The size of the mtDNA has been minimally determined at 5909 bp based on the SBs. In P. falciparum a Southern Blot smear ranging from (6-23 kb) was attributed to rolling-circle replication intermediates (Weissig and Rowe 1999). Smears of 6-10 kb or more were observed in dinoflagellates (Jackson et al. 2007; Nash et al. 2007; Flegontov and Lukes 2012). T. gondii showed a smear ranging from 2-16 kb with greatest signal above 5 kb (Fig. 7B). This size range overlaps with the sizes of the Nanopore reads detected but Nanopore detected more molecules less than 5 kb, perhaps due to DNA breakage.
Examination of sequence data from the closely-related (∼12 my divergence) parasites, N. caninum (Reid et al. 2012) and H. hammondi (Walzer et al. 2013) indicated that these parasites also share fragmented mtDNA as is observed in T. gondii. This characteristic provides another synapomorphy to link these taxa to the exclusion of Sarcocystis (Tenter et al. 2002). The Sarcocystis mtDNA remains uncharacterized but based on our searches of the limited available data, its structure differs from both Eimeria and Toxoplasma. Importantly, all mtDNA sequences generated to date reveal rearrangements of gene order and orientation (Fig. 1). Clearly, the capacity to both generate and survive structural rearrangements within such a small genome is a prominent feature in both the Apicomplexa and dinoflagellates.
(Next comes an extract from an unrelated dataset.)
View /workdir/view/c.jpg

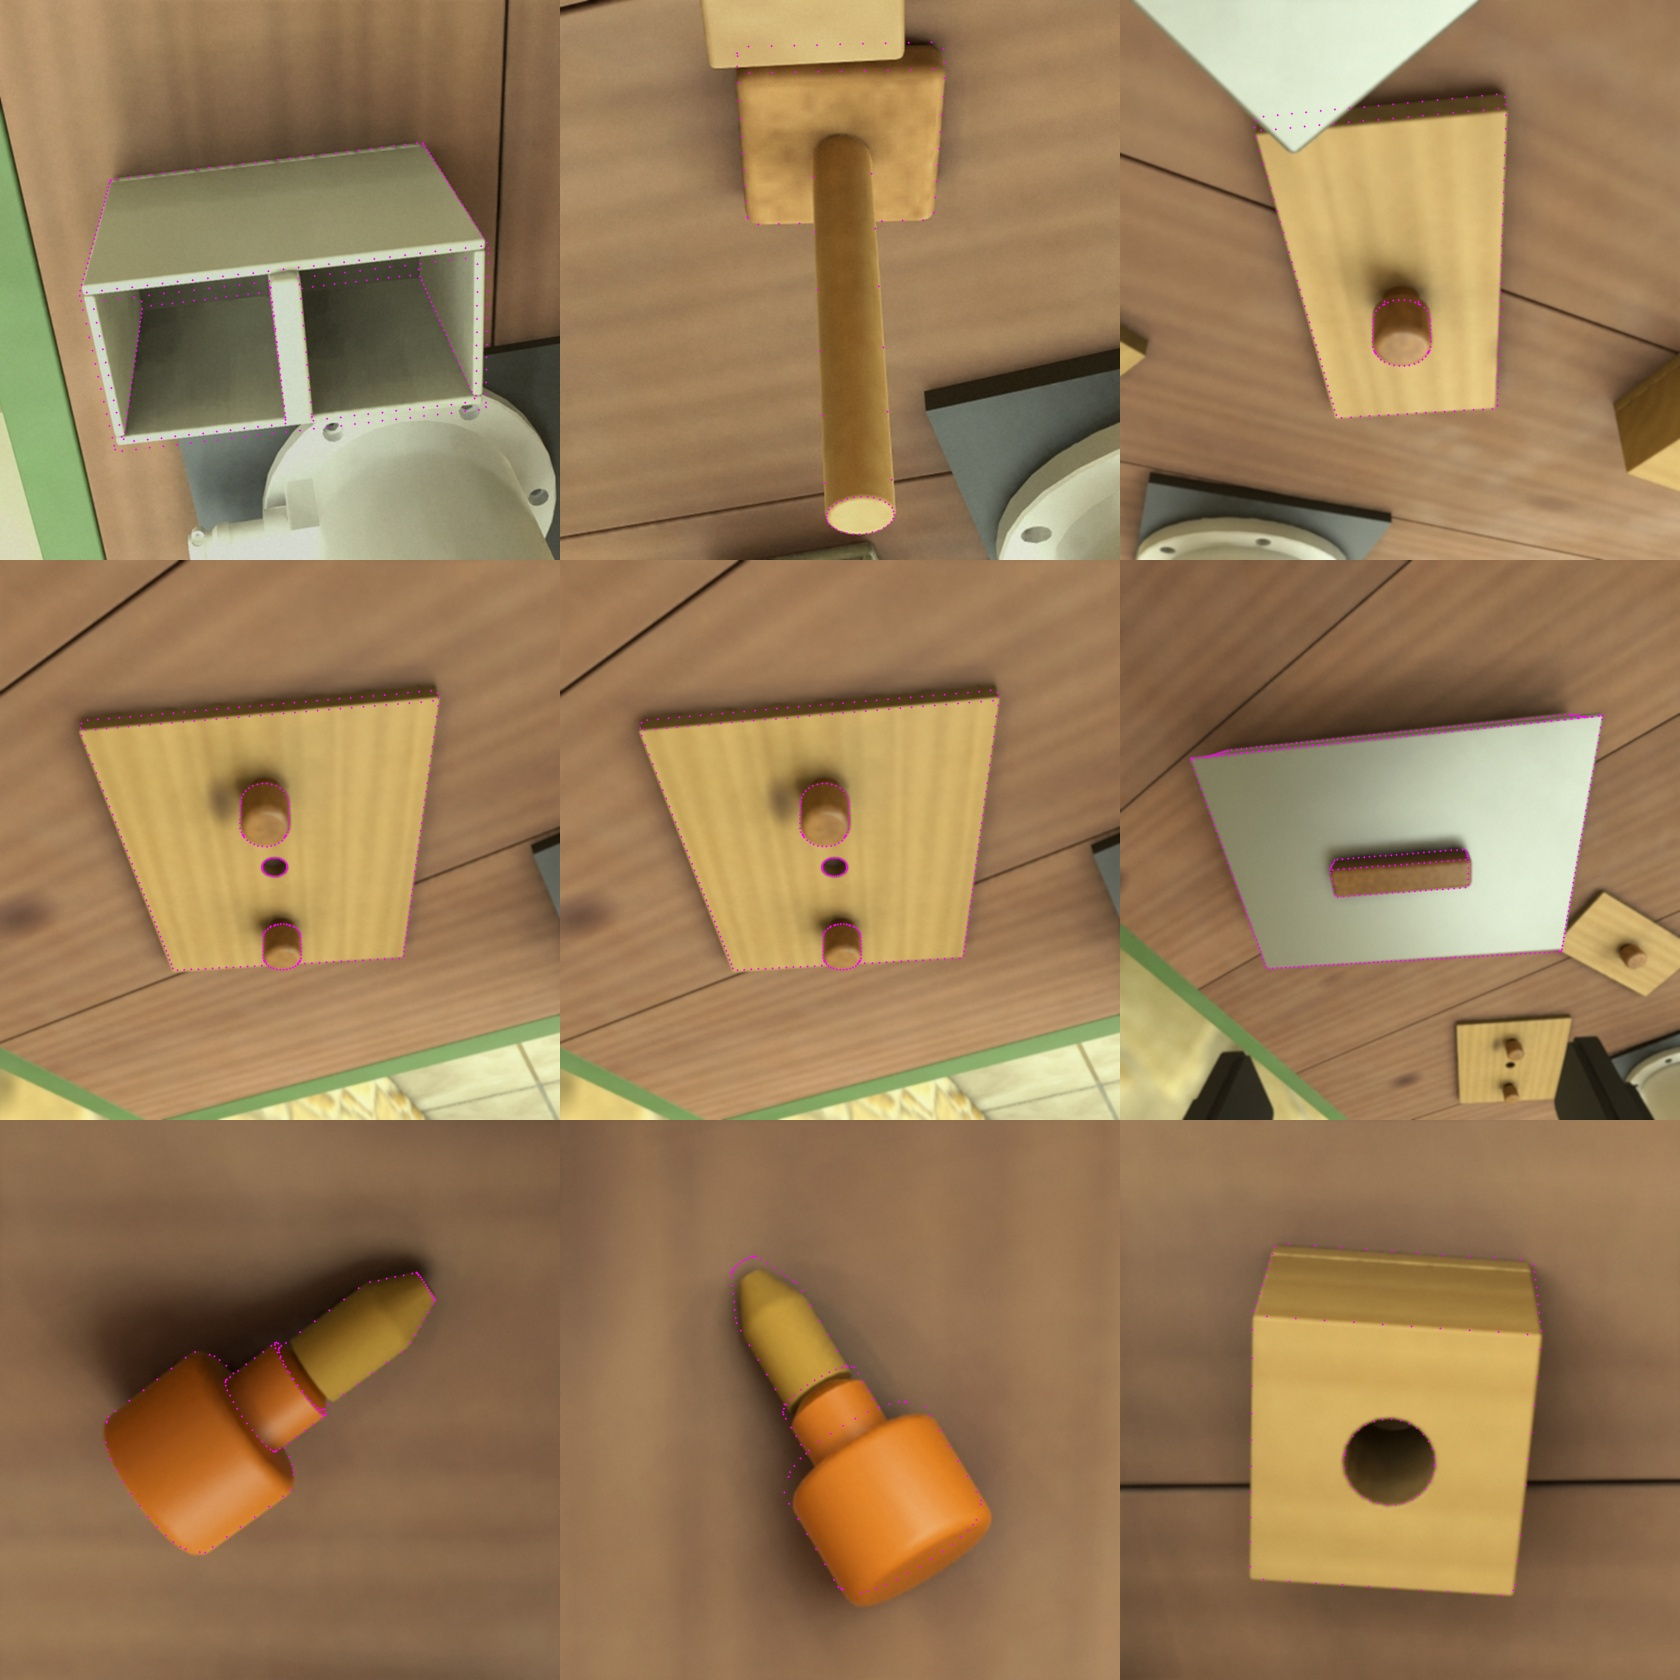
Regulation of mtDNA gene expression in this highly polymorphic mtDNA context is unknown. Based on the data available we have no clear promotor candidates. All SBs are expressed. coxI transcripts seem to begin at sequence block V, the beginning of the coding sequence, but coxIII and cob are found in transcripts that have additional SBs located upstream of the coding sequences.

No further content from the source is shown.